And be not conformed to this world: but be ye transformed by the renewing of your mind, that ye may prove what is that good, and acceptable, and perfect, will of God. Romans 12:2
National Geographic (September, 2017) has an excellent article about addiction that includes many behavioral addictions which are just recently being seen as destructive, life-altering dependencies. Research indicates the changes that occur in the brain, chemistry, and synapses that actually “remold neural circuits to assign supreme value to [the substance or behavior], at the expense of other interests such as health, work, family, or life itself.” Eventually, the addict has no control of his/her behavior because his brain material and functions have essentially been reshaped.
This makes me think of Paul, in chapter 7 of Romans, who talks about not doing what he wants to do but behaving in a contrary fashion. Paul isn’t talking about addiction here but rather the sin principle that’s part of each of us. Later, in Romans 12 he zeroes in on the problem that we all struggle with—being conformed to the world (complying with the secular world’s standards).
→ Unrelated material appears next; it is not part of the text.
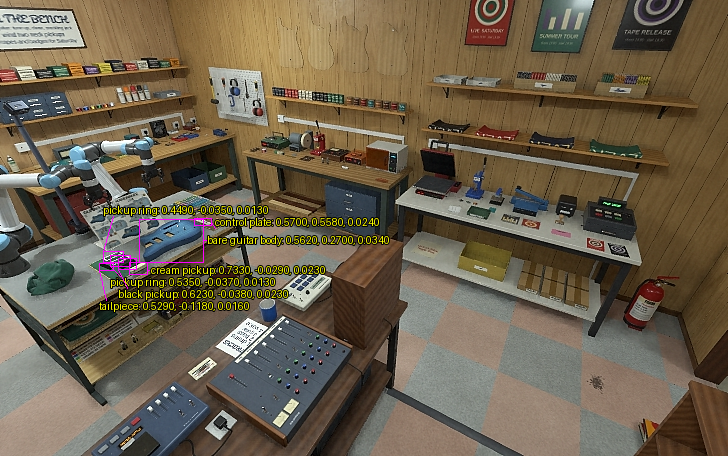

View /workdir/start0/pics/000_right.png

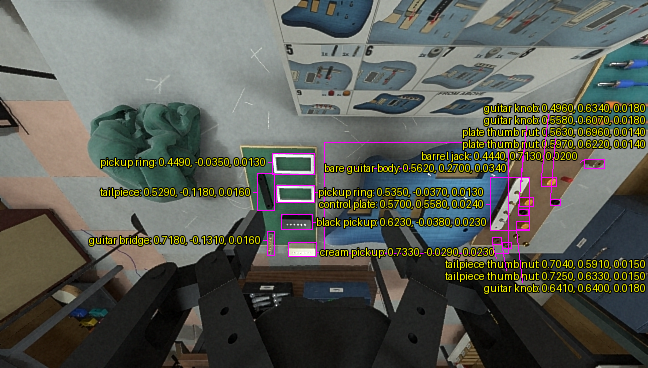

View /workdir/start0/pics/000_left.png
We become so entangled with cultural mores and contemporary lifestyles that we excuse the sin that’s taken root in us.
Paul’s remedy sounds just like the treatments that are being offered to addicts in new medical trials. Researchers are talking about and experimenting with “repairing the brain’s wiring”—what Paul states as “transformation of the mind.” In both instances, there must be voluntary participation. With the medical trials, the patient must want a change. God’s remedy infers that each of us must cooperate with the work of the Holy Spirit by “renewing” our minds, exchanging those deadly, sinful thoughts and behaviors for godly, wholesome patterns. This sounds to me like the “rewiring” with which today’s medical community is experimenting.
Science knows that continued behaviors set the synapses in pathways that are difficult to disrupt, but the Creator who initially put our bodies in motion also provided healing for us to be transformed. In fact, he’s given us everything we need for life and godliness (II Peter 1:3)—the provision is already there. He’s given us the Holy Spirit, his Word, the community of believers that we call the Church, and he’s given us science and the medical profession.
We have to make the choice for transformation, and it’s one that should be made every single day so that we’re free from any bondage that diminishes us as Children of God. Whether the addiction is something frowned on by society or is seemingly as innocent as negativity or disruptive thought patterns, if it controls us, we need to be set free. God has the answer; we can be changed.
Father, it’s easy for us to see the sins in the lives of others without seeing the things that trip us up in our own lives and relationships. Give us the courage to identify anything in ourselves that entangles us and keeps us from freedom in you. In Jesus’ name. AMEN.